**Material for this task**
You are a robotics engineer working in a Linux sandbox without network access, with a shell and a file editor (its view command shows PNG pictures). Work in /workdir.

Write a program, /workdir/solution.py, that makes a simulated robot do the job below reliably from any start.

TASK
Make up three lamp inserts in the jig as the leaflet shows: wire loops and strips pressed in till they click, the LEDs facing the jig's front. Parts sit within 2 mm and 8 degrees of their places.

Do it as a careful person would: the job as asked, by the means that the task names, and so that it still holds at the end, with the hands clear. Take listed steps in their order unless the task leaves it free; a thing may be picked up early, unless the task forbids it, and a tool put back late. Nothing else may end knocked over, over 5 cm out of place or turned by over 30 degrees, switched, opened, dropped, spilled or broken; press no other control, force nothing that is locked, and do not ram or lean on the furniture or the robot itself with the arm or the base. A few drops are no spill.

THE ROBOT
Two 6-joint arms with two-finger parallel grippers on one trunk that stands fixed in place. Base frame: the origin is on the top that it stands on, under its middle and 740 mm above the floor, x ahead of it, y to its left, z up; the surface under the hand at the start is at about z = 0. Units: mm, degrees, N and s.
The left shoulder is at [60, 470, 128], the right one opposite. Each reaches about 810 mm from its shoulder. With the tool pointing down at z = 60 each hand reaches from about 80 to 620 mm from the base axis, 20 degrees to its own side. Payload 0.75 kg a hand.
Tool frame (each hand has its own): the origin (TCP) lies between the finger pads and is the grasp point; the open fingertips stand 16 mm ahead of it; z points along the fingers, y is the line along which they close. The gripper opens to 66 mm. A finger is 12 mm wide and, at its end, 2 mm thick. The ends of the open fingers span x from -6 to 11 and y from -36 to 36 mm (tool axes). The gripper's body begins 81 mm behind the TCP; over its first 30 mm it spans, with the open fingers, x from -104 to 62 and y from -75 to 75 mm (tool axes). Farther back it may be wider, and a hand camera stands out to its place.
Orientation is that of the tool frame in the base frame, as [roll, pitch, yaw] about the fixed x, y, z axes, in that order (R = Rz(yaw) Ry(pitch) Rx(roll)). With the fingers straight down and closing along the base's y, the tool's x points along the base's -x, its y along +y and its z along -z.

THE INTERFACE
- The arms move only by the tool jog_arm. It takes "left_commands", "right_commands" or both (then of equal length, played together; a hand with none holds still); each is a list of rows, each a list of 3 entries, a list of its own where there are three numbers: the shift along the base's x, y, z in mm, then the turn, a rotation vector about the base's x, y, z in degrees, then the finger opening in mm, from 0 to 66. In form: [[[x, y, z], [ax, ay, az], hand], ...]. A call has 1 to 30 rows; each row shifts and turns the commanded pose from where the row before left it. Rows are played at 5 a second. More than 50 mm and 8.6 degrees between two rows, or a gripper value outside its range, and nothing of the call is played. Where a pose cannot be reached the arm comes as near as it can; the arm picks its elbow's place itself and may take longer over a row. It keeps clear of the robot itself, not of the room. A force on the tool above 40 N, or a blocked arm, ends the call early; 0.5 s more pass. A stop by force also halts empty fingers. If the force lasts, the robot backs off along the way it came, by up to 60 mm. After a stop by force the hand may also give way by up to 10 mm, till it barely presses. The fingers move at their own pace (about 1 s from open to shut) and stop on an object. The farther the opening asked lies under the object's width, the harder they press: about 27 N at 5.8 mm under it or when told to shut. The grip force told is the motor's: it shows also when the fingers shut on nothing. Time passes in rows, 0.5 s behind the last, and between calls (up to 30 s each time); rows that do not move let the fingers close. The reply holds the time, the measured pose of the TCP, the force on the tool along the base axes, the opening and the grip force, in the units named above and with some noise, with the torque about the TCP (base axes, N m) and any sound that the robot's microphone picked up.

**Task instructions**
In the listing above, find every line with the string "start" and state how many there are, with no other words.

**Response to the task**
2